Ditto on the prosaic business of going to the bathroom. “For a queer person or a trans person to use a male bathroom can be a ­humiliating or dangerous exper­ience because of physical and verbal assault,” says Blakeney.

Signs of gender fluidity are everywhere. Former Kardashian clan patriarch Bruce Jenner transitioned into Caitlyn on the cover of Vanity Fair this month. A Gucci advertising campaign on The Australian’s website features gender-unspecific models. And, as revealed in today’s The Weekend Australian Magazine, children as young as six are telling their parents they no longer identify with their assigned birth gender.

Sarah Maddison, a gender studies expert from the University of Melbourne, argues it’s not a trend. “We’ve seen over the past 40 or 50 years an absolute transformation in how we think about gender and sexuality,” she says.

“Is it that more people are coming out and identifying with ­diverse gender identities because it’s of the moment?
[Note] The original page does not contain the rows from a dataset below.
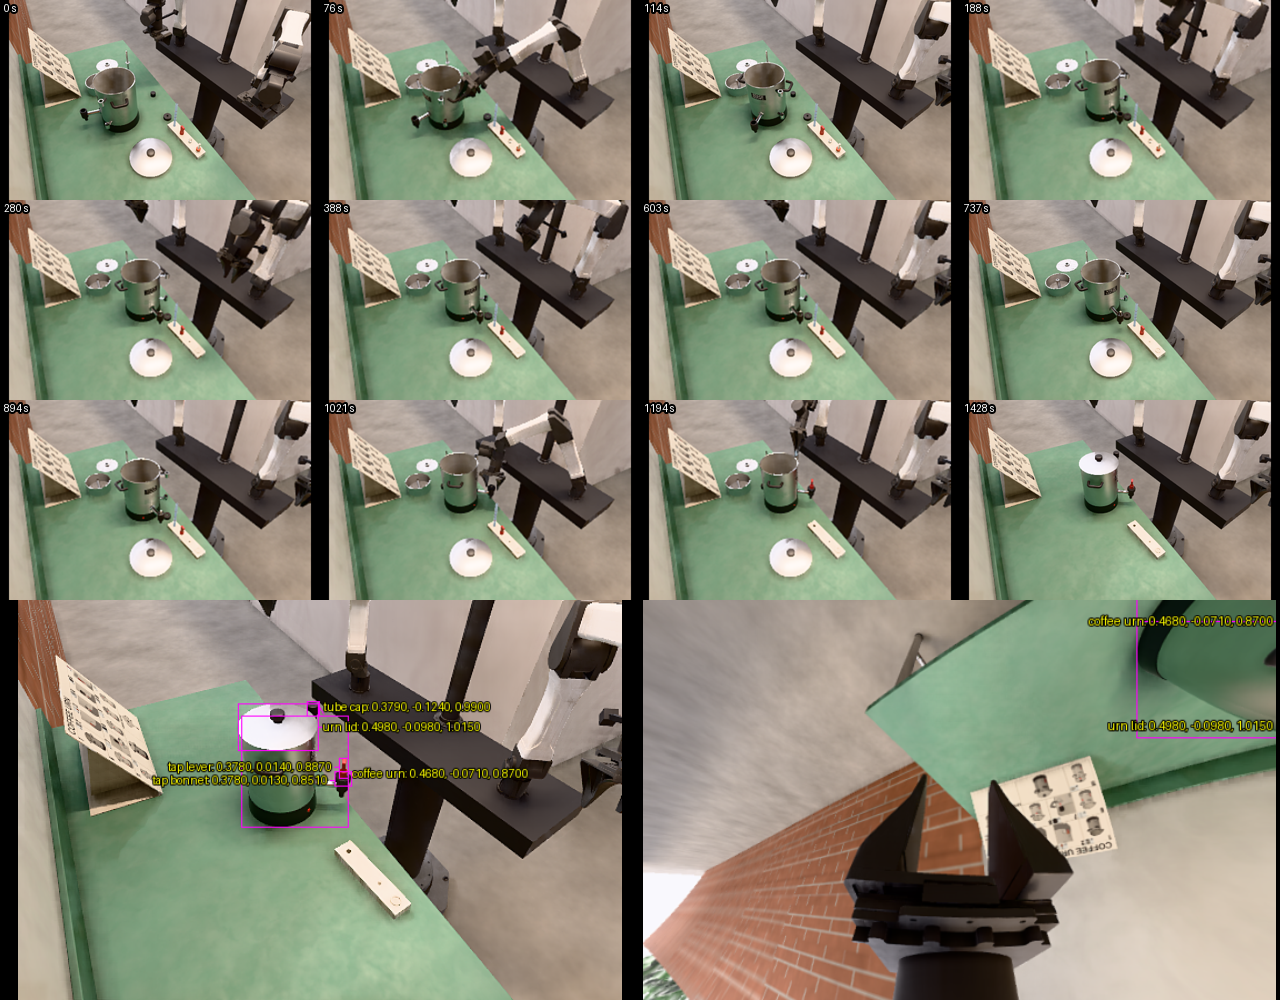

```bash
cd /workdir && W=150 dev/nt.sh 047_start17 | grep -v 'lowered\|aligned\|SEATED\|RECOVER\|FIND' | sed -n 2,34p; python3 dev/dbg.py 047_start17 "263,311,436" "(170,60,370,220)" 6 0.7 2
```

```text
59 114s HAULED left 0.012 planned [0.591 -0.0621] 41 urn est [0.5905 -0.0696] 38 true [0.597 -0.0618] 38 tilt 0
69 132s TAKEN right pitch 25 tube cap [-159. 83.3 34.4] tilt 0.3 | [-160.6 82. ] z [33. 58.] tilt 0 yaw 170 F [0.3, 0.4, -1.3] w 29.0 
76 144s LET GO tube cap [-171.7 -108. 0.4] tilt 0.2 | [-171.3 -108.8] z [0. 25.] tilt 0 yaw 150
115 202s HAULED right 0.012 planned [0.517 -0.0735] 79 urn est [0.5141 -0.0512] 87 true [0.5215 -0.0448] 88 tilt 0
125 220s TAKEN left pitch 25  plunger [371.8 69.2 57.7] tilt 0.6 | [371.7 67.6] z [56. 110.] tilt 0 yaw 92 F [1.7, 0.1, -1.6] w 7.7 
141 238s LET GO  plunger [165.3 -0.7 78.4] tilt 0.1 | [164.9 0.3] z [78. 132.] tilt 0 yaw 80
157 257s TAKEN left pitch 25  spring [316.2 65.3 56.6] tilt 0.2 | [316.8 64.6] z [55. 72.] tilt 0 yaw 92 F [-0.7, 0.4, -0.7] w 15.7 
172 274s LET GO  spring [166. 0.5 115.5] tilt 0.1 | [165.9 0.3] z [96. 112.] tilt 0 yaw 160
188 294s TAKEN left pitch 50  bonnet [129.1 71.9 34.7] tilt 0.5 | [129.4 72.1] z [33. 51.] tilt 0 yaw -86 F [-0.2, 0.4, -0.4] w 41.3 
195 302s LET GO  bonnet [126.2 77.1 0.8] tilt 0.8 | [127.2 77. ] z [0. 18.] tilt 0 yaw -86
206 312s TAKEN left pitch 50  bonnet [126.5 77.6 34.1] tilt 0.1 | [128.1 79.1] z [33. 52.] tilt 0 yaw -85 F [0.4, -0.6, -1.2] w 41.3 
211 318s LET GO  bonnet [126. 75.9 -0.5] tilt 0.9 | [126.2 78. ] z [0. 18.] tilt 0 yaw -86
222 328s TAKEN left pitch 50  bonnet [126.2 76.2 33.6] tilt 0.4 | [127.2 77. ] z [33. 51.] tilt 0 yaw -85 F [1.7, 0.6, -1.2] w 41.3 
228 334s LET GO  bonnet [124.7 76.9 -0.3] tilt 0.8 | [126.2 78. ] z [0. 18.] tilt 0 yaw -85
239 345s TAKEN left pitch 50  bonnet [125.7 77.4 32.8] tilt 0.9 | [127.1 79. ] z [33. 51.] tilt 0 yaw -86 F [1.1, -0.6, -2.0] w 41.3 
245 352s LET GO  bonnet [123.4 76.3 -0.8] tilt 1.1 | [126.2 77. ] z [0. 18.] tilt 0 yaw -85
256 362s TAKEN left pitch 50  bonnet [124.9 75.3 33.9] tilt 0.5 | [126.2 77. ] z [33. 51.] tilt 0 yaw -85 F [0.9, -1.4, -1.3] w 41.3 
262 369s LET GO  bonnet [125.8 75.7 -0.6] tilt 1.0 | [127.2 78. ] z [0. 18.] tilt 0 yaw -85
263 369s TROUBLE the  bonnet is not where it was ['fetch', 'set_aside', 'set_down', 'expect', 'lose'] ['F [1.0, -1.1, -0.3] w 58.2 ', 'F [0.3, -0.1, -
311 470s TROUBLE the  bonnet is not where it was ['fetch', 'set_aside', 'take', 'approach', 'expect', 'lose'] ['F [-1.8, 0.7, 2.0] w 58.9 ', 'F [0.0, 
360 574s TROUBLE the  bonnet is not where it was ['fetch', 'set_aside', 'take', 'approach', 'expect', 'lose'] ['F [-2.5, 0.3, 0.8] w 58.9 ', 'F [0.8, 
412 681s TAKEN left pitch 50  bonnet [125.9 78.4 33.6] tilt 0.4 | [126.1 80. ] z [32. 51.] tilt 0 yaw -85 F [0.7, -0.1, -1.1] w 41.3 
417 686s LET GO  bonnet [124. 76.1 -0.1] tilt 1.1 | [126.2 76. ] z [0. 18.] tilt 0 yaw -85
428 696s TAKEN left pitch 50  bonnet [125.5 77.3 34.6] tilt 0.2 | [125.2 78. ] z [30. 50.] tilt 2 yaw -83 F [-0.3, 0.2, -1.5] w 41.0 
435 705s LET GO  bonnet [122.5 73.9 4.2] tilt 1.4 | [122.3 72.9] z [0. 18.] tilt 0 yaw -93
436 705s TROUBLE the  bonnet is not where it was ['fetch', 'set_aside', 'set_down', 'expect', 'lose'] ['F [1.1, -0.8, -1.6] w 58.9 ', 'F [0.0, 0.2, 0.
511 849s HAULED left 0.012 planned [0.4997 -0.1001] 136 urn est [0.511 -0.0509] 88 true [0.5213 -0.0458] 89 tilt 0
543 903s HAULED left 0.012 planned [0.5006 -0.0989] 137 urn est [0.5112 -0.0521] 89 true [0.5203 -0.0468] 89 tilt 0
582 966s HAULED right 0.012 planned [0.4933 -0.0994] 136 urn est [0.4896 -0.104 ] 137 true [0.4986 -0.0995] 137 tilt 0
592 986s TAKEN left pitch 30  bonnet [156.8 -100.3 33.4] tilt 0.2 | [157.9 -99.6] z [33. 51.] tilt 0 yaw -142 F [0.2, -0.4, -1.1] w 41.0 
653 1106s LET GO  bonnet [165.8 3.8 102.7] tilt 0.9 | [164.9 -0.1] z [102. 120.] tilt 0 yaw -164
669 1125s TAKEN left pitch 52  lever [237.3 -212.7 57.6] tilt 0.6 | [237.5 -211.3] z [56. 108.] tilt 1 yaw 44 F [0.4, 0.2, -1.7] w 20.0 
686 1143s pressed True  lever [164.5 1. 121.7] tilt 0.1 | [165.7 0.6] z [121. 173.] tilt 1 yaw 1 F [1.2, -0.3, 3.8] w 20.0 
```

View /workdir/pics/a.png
I suspect the more likely scenario is that these young people have always been lurking in the shadows.”

Toby Miller, the Sir Walter Murdoch Professor of Cultural Policy Studies at Murdoch University, says one only needs to look to Andy Warhol’s Factory and David Bowie’s Diamond Dogs days to see the current fashion for gender complexity is nothing new.

And there are indigenous cultures in Asia and the Americas “that have several different ways of categorising genders and in-­betweens”.

There is no doubt, however, that social media and reality TV are driving the trend. “Reality TV has been intrinsic to normalising some of these ideas,” Miller says.

And the ubiquitousness of ­social media means anyone who feels different can easily find a tribe to identify with on Facebook. But is it narcissism or hyper-indiv­iduality? Not at all, says Blythe S Worthy, the women’s officer with Sydney University’s SRC. “That is almost saying it’s attention-seeking. That is not the case; it’s an identity issue.”

Karen Brooks, an honorary senior research fellow with the Centre for Critical and Cultural Studies at the University of Queensland, is not so convinced.

“It’s a way of making ourselves more interesting,’’ she says. “Like tattoos and body piercings, the search for individuality is almost the new conformity.”

And you thought my football story didn’t make sense?!